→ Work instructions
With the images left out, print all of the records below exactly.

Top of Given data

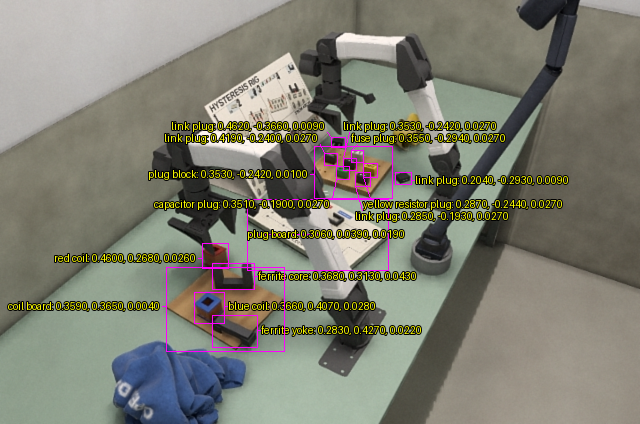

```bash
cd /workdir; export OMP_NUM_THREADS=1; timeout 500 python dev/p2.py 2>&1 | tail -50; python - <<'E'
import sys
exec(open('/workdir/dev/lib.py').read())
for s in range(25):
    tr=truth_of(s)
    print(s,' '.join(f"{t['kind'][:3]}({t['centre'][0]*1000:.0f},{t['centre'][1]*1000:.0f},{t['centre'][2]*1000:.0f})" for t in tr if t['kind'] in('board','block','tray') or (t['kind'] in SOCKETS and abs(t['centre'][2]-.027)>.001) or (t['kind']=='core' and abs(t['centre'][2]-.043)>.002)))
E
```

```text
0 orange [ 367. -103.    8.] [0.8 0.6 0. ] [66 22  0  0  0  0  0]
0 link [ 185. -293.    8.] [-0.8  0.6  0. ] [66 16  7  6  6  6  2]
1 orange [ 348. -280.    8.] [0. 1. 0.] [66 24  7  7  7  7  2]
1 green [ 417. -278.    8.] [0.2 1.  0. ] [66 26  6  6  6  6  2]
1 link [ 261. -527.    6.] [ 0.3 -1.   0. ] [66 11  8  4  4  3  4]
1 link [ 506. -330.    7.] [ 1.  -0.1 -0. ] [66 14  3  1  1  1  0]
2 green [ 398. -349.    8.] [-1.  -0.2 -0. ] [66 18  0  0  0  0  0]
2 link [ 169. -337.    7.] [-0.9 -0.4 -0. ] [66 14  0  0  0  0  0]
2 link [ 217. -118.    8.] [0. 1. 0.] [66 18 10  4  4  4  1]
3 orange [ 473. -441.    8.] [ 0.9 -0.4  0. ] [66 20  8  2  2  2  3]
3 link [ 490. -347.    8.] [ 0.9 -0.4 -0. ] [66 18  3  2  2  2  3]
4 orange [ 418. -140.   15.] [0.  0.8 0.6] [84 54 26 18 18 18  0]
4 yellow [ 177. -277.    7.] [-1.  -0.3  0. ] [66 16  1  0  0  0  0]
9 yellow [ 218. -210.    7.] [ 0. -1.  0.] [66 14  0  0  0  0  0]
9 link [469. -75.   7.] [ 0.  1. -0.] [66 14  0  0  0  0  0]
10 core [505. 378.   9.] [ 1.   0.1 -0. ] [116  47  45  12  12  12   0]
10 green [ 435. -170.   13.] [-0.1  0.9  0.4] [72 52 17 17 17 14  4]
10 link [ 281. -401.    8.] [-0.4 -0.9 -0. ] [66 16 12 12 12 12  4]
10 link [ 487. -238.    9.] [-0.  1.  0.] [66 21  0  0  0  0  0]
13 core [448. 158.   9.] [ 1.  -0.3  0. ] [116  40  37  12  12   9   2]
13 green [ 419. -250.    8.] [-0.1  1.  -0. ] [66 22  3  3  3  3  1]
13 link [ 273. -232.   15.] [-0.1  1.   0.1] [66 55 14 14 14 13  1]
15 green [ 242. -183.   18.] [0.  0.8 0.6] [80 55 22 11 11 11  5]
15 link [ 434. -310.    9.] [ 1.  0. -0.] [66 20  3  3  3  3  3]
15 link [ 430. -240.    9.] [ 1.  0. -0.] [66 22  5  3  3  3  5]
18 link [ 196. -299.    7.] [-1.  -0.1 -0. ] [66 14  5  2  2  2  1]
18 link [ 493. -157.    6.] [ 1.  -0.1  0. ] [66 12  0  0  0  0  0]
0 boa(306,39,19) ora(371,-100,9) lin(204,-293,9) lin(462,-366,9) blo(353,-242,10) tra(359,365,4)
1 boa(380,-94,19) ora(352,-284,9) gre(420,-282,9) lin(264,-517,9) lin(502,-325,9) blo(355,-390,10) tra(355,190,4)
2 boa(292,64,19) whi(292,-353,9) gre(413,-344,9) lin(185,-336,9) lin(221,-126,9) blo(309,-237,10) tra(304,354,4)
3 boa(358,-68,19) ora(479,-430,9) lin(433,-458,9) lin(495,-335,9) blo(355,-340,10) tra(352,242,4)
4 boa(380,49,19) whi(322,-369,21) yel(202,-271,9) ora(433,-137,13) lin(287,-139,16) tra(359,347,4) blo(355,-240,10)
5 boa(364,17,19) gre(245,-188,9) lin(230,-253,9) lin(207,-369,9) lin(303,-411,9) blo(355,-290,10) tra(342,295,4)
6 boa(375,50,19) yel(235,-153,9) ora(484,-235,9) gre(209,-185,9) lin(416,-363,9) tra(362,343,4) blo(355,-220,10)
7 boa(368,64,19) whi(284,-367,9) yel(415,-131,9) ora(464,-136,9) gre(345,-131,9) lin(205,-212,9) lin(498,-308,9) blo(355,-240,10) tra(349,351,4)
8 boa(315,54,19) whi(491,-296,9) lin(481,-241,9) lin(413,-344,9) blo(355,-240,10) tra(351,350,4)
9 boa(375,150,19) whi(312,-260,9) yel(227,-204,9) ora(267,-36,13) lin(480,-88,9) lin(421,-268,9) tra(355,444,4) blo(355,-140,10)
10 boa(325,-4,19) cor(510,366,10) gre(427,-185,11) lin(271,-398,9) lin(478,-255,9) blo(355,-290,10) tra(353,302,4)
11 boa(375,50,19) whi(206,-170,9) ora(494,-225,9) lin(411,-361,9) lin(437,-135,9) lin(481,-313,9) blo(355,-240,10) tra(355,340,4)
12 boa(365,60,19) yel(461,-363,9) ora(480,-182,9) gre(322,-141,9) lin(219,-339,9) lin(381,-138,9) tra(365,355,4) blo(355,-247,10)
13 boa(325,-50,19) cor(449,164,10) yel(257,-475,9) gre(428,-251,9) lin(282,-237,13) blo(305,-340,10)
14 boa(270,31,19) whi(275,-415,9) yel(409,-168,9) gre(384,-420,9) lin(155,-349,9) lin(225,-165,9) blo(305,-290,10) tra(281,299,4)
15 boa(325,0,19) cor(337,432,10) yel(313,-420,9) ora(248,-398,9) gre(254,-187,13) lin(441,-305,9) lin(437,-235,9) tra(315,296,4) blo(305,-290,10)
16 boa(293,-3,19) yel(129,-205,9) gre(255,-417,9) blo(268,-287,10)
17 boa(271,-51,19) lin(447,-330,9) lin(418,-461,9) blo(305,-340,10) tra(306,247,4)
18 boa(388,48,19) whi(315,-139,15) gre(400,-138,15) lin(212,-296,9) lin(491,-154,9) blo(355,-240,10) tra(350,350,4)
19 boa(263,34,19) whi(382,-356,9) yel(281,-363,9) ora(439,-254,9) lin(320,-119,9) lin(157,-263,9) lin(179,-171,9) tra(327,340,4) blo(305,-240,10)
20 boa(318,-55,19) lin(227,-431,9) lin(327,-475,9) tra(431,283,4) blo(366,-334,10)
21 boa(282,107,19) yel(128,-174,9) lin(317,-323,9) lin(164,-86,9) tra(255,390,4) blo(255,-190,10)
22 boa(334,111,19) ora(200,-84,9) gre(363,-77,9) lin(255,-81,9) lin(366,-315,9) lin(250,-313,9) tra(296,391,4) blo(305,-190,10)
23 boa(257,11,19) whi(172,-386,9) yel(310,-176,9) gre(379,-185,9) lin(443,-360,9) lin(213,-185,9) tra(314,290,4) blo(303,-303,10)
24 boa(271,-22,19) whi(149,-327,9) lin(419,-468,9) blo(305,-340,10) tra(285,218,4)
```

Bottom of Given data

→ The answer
```bash
cd /workdir; export OMP_NUM_THREADS=1; timeout 500 python dev/p2.py 2>&1 | tail -50; python - <<'E'
import sys
exec(open('/workdir/dev/lib.py').read())
for s in range(25):
    tr=truth_of(s)
    print(s,' '.join(f"{t['kind'][:3]}({t['centre'][0]*1000:.0f},{t['centre'][1]*1000:.0f},{t['centre'][2]*1000:.0f})" for t in tr if t['kind'] in('board','block','tray') or (t['kind'] in SOCKETS and abs(t['centre'][2]-.027)>.001) or (t['kind']=='core' and abs(t['centre'][2]-.043)>.002)))
E
```

```text
0 orange [ 367. -103.    8.] [0.8 0.6 0. ] [66 22  0  0  0  0  0]
0 link [ 185. -293.    8.] [-0.8  0.6  0. ] [66 16  7  6  6  6  2]
1 orange [ 348. -280.    8.] [0. 1. 0.] [66 24  7  7  7  7  2]
1 green [ 417. -278.    8.] [0.2 1.  0. ] [66 26  6  6  6  6  2]
1 link [ 261. -527.    6.] [ 0.3 -1.   0. ] [66 11  8  4  4  3  4]
1 link [ 506. -330.    7.] [ 1.  -0.1 -0. ] [66 14  3  1  1  1  0]
2 green [ 398. -349.    8.] [-1.  -0.2 -0. ] [66 18  0  0  0  0  0]
2 link [ 169. -337.    7.] [-0.9 -0.4 -0. ] [66 14  0  0  0  0  0]
2 link [ 217. -118.    8.] [0. 1. 0.] [66 18 10  4  4  4  1]
3 orange [ 473. -441.    8.] [ 0.9 -0.4  0. ] [66 20  8  2  2  2  3]
3 link [ 490. -347.    8.] [ 0.9 -0.4 -0. ] [66 18  3  2  2  2  3]
4 orange [ 418. -140.   15.] [0.  0.8 0.6] [84 54 26 18 18 18  0]
4 yellow [ 177. -277.    7.] [-1.  -0.3  0. ] [66 16  1  0  0  0  0]
9 yellow [ 218. -210.    7.] [ 0. -1.  0.] [66 14  0  0  0  0  0]
9 link [469. -75.   7.] [ 0.  1. -0.] [66 14  0  0  0  0  0]
10 core [505. 378.   9.] [ 1.   0.1 -0. ] [116  47  45  12  12  12   0]
10 green [ 435. -170.   13.] [-0.1  0.9  0.4] [72 52 17 17 17 14  4]
10 link [ 281. -401.    8.] [-0.4 -0.9 -0. ] [66 16 12 12 12 12  4]
10 link [ 487. -238.    9.] [-0.  1.  0.] [66 21  0  0  0  0  0]
13 core [448. 158.   9.] [ 1.  -0.3  0. ] [116  40  37  12  12   9   2]
13 green [ 419. -250.    8.] [-0.1  1.  -0. ] [66 22  3  3  3  3  1]
13 link [ 273. -232.   15.] [-0.1  1.   0.1] [66 55 14 14 14 13  1]
15 green [ 242. -183.   18.] [0.  0.8 0.6] [80 55 22 11 11 11  5]
15 link [ 434. -310.    9.] [ 1.  0. -0.] [66 20  3  3  3  3  3]
15 link [ 430. -240.    9.] [ 1.  0. -0.] [66 22  5  3  3  3  5]
18 link [ 196. -299.    7.] [-1.  -0.1 -0. ] [66 14  5  2  2  2  1]
18 link [ 493. -157.    6.] [ 1.  -0.1  0. ] [66 12  0  0  0  0  0]
0 boa(306,39,19) ora(371,-100,9) lin(204,-293,9) lin(462,-366,9) blo(353,-242,10) tra(359,365,4)
1 boa(380,-94,19) ora(352,-284,9) gre(420,-282,9) lin(264,-517,9) lin(502,-325,9) blo(355,-390,10) tra(355,190,4)
2 boa(292,64,19) whi(292,-353,9) gre(413,-344,9) lin(185,-336,9) lin(221,-126,9) blo(309,-237,10) tra(304,354,4)
3 boa(358,-68,19) ora(479,-430,9) lin(433,-458,9) lin(495,-335,9) blo(355,-340,10) tra(352,242,4)
4 boa(380,49,19) whi(322,-369,21) yel(202,-271,9) ora(433,-137,13) lin(287,-139,16) tra(359,347,4) blo(355,-240,10)
5 boa(364,17,19) gre(245,-188,9) lin(230,-253,9) lin(207,-369,9) lin(303,-411,9) blo(355,-290,10) tra(342,295,4)
6 boa(375,50,19) yel(235,-153,9) ora(484,-235,9) gre(209,-185,9) lin(416,-363,9) tra(362,343,4) blo(355,-220,10)
7 boa(368,64,19) whi(284,-367,9) yel(415,-131,9) ora(464,-136,9) gre(345,-131,9) lin(205,-212,9) lin(498,-308,9) blo(355,-240,10) tra(349,351,4)
8 boa(315,54,19) whi(491,-296,9) lin(481,-241,9) lin(413,-344,9) blo(355,-240,10) tra(351,350,4)
9 boa(375,150,19) whi(312,-260,9) yel(227,-204,9) ora(267,-36,13) lin(480,-88,9) lin(421,-268,9) tra(355,444,4) blo(355,-140,10)
10 boa(325,-4,19) cor(510,366,10) gre(427,-185,11) lin(271,-398,9) lin(478,-255,9) blo(355,-290,10) tra(353,302,4)
11 boa(375,50,19) whi(206,-170,9) ora(494,-225,9) lin(411,-361,9) lin(437,-135,9) lin(481,-313,9) blo(355,-240,10) tra(355,340,4)
12 boa(365,60,19) yel(461,-363,9) ora(480,-182,9) gre(322,-141,9) lin(219,-339,9) lin(381,-138,9) tra(365,355,4) blo(355,-247,10)
13 boa(325,-50,19) cor(449,164,10) yel(257,-475,9) gre(428,-251,9) lin(282,-237,13) blo(305,-340,10)
14 boa(270,31,19) whi(275,-415,9) yel(409,-168,9) gre(384,-420,9) lin(155,-349,9) lin(225,-165,9) blo(305,-290,10) tra(281,299,4)
15 boa(325,0,19) cor(337,432,10) yel(313,-420,9) ora(248,-398,9) gre(254,-187,13) lin(441,-305,9) lin(437,-235,9) tra(315,296,4) blo(305,-290,10)
16 boa(293,-3,19) yel(129,-205,9) gre(255,-417,9) blo(268,-287,10)
17 boa(271,-51,19) lin(447,-330,9) lin(418,-461,9) blo(305,-340,10) tra(306,247,4)
18 boa(388,48,19) whi(315,-139,15) gre(400,-138,15) lin(212,-296,9) lin(491,-154,9) blo(355,-240,10) tra(350,350,4)
19 boa(263,34,19) whi(382,-356,9) yel(281,-363,9) ora(439,-254,9) lin(320,-119,9) lin(157,-263,9) lin(179,-171,9) tra(327,340,4) blo(305,-240,10)
20 boa(318,-55,19) lin(227,-431,9) lin(327,-475,9) tra(431,283,4) blo(366,-334,10)
21 boa(282,107,19) yel(128,-174,9) lin(317,-323,9) lin(164,-86,9) tra(255,390,4) blo(255,-190,10)
22 boa(334,111,19) ora(200,-84,9) gre(363,-77,9) lin(255,-81,9) lin(366,-315,9) lin(250,-313,9) tra(296,391,4) blo(305,-190,10)
23 boa(257,11,19) whi(172,-386,9) yel(310,-176,9) gre(379,-185,9) lin(443,-360,9) lin(213,-185,9) tra(314,290,4) blo(303,-303,10)
24 boa(271,-22,19) whi(149,-327,9) lin(419,-468,9) blo(305,-340,10) tra(285,218,4)
```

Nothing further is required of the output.